Research from The Journal of Consulting and Clinical Psychology suggests that staying in a relationship might be as easy as watching some silly romantic movies together. According to their study, couples that watched just three relationship movies in a month, and then talked about them, saw their rates of divorce fall by half, from 24 percent to 11 percent, which statistically is just as effective as couples therapy. A study published by Oxford University found that women are more likely than men to change their opinion of others after they kissed them. Researchers surveyed over 900 adults, asking them questions like, "How important do you think kissing is at the very initial stages of a relationship?" There are differences in romantic love between men and women: women rated kissing as all-around more important in relationships than men did.
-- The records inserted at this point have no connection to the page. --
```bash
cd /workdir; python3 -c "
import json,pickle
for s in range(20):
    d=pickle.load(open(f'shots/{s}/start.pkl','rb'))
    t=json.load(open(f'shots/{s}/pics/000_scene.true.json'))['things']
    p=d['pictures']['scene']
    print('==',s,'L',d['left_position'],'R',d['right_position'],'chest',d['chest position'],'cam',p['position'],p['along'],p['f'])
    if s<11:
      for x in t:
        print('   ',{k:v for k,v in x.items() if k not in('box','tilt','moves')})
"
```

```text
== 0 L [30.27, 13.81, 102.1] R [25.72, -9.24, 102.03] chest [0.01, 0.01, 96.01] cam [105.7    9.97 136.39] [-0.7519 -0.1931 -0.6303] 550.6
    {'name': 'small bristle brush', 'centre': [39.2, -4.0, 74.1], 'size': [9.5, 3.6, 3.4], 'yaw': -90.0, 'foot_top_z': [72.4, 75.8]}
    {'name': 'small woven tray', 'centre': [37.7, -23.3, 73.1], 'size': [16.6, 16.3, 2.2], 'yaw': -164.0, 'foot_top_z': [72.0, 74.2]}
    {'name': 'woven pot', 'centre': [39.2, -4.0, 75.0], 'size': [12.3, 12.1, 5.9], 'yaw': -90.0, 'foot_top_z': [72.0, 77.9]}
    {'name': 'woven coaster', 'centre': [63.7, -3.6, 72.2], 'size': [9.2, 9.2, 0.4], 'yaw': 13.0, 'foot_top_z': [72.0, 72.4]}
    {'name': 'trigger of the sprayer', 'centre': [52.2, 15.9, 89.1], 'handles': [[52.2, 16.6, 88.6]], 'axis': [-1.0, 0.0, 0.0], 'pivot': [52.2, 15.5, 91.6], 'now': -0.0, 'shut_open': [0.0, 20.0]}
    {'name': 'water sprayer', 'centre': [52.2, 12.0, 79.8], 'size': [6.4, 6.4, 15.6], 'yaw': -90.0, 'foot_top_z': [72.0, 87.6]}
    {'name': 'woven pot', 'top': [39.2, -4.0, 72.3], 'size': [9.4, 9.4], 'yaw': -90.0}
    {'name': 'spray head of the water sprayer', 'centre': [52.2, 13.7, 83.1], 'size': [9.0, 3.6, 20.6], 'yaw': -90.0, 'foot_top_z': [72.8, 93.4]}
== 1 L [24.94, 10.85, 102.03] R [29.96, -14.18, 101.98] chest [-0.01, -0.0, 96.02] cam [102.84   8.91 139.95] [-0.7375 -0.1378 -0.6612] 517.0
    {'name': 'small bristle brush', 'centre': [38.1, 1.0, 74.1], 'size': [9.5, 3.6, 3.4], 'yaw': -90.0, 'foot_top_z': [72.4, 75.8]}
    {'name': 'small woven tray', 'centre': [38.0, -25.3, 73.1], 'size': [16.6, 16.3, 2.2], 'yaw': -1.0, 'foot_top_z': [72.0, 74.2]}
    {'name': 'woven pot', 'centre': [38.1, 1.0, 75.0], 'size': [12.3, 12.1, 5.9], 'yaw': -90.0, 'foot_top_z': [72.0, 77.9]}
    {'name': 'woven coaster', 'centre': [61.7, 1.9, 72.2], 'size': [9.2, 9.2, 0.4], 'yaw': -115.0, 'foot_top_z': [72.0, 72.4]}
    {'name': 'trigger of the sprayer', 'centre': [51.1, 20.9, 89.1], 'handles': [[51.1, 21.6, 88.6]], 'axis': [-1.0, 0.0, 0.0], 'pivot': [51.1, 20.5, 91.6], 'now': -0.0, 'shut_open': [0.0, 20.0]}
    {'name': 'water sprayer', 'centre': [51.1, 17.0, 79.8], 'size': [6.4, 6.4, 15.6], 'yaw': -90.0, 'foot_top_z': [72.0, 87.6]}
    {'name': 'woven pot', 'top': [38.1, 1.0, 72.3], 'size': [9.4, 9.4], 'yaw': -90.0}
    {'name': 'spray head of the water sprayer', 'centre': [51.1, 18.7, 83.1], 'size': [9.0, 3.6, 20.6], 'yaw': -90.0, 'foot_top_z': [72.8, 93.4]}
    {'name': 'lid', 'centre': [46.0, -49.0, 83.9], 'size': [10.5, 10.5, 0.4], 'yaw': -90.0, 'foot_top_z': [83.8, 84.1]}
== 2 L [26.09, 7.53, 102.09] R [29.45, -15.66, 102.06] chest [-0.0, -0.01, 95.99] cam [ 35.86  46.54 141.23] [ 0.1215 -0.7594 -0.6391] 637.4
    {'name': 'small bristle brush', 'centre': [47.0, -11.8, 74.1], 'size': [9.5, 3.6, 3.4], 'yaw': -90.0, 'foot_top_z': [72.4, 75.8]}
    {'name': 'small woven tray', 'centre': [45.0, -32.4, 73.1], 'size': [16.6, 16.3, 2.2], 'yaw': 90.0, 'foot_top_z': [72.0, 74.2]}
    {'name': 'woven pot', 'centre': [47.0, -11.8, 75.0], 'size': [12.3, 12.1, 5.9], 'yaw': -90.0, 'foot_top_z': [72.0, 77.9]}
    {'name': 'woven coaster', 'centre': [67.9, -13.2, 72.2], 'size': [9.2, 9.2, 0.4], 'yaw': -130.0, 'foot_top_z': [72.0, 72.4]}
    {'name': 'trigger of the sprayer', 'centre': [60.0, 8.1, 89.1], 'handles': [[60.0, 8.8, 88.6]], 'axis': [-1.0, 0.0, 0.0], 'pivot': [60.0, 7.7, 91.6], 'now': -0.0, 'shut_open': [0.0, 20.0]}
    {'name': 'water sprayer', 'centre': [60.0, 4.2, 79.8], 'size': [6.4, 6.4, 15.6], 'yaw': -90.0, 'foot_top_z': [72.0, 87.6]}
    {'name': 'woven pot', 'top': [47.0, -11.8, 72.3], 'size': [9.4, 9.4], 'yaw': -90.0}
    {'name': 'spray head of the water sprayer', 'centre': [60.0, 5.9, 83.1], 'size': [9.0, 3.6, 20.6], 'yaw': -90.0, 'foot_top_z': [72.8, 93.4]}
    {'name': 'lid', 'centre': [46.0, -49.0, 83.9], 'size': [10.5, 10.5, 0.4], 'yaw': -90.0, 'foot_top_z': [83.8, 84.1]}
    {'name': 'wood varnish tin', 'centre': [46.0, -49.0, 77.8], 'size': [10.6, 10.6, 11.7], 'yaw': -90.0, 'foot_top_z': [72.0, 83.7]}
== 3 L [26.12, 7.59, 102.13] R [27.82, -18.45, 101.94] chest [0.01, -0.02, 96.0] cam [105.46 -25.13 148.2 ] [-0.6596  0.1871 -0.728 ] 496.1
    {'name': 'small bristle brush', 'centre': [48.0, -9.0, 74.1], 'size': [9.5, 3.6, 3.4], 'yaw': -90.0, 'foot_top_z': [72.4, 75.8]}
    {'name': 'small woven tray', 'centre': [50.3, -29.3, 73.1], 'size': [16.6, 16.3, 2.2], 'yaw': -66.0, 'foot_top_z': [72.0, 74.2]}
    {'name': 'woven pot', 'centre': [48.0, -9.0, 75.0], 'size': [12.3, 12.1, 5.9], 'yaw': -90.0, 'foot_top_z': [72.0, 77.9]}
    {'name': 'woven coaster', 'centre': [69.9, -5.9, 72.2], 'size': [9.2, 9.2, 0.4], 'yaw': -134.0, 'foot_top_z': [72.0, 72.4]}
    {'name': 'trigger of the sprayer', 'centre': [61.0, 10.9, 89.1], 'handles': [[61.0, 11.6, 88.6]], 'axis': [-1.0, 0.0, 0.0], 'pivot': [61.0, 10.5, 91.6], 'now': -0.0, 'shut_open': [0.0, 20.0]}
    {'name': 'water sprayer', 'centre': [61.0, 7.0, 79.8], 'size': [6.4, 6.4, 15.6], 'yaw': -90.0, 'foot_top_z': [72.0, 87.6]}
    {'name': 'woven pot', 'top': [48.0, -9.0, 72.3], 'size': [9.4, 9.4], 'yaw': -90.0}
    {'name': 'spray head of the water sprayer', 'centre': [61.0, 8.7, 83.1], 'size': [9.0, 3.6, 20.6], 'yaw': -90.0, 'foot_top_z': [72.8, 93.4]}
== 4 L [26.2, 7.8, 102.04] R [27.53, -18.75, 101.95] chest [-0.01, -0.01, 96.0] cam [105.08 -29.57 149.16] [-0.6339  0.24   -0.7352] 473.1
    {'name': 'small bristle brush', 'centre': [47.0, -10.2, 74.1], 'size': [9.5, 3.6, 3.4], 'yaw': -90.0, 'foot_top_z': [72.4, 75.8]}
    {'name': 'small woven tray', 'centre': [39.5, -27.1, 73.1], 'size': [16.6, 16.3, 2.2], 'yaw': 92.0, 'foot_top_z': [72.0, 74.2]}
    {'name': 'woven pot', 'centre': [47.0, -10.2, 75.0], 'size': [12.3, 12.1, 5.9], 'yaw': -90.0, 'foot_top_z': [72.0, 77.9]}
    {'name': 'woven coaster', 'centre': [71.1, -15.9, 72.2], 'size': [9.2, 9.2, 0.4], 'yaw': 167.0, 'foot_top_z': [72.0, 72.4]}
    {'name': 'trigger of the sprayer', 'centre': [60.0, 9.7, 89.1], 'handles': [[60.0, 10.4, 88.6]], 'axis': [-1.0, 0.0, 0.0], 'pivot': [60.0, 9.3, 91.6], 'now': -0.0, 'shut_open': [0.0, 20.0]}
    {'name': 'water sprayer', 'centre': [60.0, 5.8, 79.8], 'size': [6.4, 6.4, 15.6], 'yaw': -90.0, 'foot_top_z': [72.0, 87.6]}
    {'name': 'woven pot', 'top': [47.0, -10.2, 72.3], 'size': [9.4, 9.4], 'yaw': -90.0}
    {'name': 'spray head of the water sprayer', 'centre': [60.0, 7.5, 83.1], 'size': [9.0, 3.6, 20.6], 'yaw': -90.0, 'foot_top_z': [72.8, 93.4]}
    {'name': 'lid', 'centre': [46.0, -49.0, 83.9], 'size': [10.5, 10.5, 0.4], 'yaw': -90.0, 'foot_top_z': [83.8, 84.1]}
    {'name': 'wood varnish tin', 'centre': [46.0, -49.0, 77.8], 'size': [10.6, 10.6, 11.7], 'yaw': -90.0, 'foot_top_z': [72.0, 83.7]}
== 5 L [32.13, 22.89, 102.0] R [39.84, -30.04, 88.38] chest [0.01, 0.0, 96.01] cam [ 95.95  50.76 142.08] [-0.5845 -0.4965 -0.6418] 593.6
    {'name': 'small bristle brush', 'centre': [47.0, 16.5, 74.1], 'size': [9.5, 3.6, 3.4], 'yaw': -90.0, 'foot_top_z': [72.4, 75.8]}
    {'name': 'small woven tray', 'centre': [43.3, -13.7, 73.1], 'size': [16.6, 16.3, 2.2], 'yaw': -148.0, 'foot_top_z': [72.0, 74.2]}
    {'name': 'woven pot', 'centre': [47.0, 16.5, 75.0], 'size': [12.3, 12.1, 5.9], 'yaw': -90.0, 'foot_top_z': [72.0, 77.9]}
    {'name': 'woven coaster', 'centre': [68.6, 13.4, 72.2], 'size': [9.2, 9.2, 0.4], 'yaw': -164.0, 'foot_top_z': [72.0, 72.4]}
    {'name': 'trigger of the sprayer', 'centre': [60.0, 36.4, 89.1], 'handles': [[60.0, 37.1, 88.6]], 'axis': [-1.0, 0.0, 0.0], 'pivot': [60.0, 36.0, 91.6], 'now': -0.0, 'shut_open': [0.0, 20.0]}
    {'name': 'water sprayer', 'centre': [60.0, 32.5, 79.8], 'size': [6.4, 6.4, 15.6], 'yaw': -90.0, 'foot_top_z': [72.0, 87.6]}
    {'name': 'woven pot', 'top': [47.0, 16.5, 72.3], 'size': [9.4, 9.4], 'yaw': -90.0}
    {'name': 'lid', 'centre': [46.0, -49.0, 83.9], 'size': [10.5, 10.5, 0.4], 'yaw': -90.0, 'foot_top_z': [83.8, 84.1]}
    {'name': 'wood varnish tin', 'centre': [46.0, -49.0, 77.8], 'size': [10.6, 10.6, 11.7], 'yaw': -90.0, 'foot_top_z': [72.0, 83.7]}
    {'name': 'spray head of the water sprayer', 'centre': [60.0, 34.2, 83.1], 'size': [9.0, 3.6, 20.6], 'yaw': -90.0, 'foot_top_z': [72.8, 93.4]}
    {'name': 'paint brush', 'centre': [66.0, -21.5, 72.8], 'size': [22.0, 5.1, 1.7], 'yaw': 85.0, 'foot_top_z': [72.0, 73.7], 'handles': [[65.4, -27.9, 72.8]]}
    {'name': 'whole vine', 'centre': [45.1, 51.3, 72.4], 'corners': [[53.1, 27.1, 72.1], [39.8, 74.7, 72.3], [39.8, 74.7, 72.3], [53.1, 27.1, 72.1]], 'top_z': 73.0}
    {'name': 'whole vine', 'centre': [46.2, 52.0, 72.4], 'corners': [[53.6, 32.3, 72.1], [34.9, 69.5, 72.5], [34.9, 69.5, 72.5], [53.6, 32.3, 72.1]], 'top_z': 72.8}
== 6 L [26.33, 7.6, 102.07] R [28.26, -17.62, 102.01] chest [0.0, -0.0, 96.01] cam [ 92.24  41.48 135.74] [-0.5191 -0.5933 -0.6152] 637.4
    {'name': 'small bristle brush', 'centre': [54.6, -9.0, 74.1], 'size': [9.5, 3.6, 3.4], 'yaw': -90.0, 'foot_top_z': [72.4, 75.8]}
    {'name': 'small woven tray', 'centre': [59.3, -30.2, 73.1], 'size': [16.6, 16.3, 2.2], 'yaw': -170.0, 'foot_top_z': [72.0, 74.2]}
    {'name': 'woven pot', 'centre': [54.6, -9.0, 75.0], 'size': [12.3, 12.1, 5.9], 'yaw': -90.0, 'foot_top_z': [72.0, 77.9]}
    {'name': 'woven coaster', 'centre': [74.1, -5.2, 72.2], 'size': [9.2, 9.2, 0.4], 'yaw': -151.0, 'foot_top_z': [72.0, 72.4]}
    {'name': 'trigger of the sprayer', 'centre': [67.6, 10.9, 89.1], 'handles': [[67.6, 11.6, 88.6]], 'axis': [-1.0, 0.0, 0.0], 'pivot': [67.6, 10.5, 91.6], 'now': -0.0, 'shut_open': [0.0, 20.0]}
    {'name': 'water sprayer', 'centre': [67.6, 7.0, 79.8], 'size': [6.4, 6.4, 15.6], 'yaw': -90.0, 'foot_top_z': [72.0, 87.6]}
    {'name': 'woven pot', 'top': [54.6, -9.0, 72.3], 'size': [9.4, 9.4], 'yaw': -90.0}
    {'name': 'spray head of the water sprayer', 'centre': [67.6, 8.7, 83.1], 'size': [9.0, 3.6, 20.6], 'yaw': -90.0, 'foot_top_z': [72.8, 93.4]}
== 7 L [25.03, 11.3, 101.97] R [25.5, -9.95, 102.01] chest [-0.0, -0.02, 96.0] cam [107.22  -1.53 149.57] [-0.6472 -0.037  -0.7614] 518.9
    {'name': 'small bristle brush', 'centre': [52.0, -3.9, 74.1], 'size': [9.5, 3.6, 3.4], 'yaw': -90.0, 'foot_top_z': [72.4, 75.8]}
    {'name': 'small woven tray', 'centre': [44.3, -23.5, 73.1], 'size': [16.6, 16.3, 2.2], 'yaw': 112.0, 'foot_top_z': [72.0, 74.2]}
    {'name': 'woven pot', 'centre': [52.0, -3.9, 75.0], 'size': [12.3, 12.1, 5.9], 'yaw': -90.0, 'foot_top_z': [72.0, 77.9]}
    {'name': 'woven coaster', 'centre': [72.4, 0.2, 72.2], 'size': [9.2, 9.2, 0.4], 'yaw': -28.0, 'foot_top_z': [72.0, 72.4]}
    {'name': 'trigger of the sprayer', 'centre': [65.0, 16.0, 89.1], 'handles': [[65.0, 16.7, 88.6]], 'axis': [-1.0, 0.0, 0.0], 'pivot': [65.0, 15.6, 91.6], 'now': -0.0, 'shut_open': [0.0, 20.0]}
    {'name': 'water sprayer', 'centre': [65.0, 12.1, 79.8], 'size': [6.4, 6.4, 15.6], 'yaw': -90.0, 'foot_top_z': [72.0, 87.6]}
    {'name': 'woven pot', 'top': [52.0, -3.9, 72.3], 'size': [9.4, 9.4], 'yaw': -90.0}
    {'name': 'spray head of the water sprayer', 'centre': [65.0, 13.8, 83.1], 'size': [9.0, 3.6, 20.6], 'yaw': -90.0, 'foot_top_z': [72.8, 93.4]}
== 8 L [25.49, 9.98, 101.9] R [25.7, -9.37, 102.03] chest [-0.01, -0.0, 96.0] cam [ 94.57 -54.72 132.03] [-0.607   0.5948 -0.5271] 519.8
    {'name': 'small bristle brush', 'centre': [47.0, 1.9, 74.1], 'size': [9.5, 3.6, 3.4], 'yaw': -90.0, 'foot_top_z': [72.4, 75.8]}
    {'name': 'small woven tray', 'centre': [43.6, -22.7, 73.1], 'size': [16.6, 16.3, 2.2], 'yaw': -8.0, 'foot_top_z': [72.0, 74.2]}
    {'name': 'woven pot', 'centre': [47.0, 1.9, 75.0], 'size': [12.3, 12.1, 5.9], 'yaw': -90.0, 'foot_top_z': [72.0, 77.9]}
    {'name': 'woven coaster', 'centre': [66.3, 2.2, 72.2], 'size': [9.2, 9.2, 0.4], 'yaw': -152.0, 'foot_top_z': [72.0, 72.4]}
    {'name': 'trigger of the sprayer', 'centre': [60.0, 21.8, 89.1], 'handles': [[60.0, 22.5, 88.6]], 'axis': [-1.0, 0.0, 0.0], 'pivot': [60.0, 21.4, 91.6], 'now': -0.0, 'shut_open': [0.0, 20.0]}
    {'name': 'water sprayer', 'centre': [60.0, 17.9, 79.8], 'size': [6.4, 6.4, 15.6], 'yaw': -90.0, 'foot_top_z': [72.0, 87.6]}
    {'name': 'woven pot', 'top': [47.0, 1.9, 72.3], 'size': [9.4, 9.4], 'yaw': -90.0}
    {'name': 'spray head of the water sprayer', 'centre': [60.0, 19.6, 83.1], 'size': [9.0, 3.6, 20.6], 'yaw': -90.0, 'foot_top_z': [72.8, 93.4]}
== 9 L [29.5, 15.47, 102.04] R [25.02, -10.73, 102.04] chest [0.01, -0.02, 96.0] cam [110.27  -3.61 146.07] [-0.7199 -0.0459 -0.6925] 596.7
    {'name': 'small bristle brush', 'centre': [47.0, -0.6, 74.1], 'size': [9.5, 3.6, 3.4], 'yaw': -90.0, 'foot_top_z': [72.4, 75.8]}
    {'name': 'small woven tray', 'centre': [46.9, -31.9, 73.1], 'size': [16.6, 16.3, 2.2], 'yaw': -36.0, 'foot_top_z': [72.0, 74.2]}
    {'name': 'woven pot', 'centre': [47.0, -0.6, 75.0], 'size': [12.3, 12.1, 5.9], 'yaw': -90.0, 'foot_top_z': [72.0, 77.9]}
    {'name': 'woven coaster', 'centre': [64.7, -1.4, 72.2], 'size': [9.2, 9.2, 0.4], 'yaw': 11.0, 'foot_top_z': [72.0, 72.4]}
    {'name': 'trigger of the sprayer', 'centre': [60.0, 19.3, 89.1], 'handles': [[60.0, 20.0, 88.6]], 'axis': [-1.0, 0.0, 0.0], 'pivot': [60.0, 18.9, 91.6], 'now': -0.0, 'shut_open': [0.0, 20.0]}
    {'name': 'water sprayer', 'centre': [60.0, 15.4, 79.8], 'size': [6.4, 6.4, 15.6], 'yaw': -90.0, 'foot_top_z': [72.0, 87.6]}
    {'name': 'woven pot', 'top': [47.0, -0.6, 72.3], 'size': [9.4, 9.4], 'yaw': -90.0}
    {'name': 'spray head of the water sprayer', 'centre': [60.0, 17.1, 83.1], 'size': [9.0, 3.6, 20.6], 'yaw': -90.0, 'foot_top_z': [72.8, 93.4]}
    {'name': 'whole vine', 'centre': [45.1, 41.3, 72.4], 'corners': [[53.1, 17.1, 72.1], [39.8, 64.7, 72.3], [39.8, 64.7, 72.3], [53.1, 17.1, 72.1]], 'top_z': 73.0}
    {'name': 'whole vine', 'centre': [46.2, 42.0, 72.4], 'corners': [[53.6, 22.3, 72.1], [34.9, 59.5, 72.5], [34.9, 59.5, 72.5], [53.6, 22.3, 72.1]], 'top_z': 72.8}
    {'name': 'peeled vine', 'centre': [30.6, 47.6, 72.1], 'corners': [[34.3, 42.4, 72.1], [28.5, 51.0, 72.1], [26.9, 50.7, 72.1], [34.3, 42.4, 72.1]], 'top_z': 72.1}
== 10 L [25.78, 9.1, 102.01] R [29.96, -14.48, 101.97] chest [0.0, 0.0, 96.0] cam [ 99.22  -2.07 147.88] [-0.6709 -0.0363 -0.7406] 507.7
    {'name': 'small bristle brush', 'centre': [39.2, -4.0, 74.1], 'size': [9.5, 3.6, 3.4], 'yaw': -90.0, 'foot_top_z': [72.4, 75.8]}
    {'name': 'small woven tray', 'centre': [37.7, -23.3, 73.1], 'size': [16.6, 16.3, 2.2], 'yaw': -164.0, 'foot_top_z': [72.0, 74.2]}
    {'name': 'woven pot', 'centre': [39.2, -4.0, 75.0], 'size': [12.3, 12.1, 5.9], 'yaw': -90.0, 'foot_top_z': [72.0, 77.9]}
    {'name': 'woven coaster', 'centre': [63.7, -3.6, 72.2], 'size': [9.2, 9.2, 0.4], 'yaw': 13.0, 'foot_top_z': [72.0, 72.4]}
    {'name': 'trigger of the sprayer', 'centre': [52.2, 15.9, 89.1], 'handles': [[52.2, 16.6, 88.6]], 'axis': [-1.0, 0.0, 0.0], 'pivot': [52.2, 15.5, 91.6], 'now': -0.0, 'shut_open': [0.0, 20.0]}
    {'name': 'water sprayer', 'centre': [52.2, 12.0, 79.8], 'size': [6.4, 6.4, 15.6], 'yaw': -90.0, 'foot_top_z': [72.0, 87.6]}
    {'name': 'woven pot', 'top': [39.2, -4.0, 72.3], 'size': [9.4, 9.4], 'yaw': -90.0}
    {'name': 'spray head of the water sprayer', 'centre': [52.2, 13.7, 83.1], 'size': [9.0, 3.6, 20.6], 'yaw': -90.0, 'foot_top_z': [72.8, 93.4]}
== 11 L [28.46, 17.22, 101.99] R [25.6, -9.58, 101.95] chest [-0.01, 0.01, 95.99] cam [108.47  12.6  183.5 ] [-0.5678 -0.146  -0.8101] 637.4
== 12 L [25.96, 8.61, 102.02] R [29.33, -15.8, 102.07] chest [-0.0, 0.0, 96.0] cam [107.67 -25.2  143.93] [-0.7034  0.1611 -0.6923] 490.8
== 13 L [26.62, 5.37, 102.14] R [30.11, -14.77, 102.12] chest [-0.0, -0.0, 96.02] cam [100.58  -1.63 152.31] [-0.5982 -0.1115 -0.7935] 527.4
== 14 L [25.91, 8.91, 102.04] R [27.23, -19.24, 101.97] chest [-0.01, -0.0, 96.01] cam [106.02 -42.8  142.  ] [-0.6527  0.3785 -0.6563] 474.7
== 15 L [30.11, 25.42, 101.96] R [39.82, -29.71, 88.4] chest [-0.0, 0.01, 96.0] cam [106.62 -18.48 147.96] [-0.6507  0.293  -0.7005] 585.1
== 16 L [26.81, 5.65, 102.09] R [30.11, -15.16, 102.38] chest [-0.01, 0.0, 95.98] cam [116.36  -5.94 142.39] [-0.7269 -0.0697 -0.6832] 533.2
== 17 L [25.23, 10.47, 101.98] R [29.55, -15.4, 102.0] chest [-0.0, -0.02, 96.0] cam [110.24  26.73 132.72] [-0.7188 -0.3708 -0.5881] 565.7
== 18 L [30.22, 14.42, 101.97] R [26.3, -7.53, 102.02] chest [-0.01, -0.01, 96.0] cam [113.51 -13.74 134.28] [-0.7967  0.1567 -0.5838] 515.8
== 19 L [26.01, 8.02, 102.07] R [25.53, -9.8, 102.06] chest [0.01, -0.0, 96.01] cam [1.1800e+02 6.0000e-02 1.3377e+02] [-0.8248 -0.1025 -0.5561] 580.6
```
These difference might be related to some fundamental differences between how men and women express their love. According to Dr. Gary Chapman, the author of popular relationship book "The 5 Love Languages", the five "love languages" are: words of affirmation, acts of service, receiving gifts, quality time, and physical touch. This suggests that everyone may have their a "love language" of their own and expresses their love towards others in different ways. Recognizing this--that someone else's love language might be different from your own--might help people fall in love and stay in love, which is the topic we'll be covering in tomorrow's episode.

TestTube Plus is built for enthusiastic science fans seeking out comprehensive conversations on the geeky topics they love. Each week, host Trace Dominguez probes deep to unearth the details, latest developments, and opinions on big topics like boobs, porn, the ocean, stereotypes, fear, survival, dreams, space travel, and many more.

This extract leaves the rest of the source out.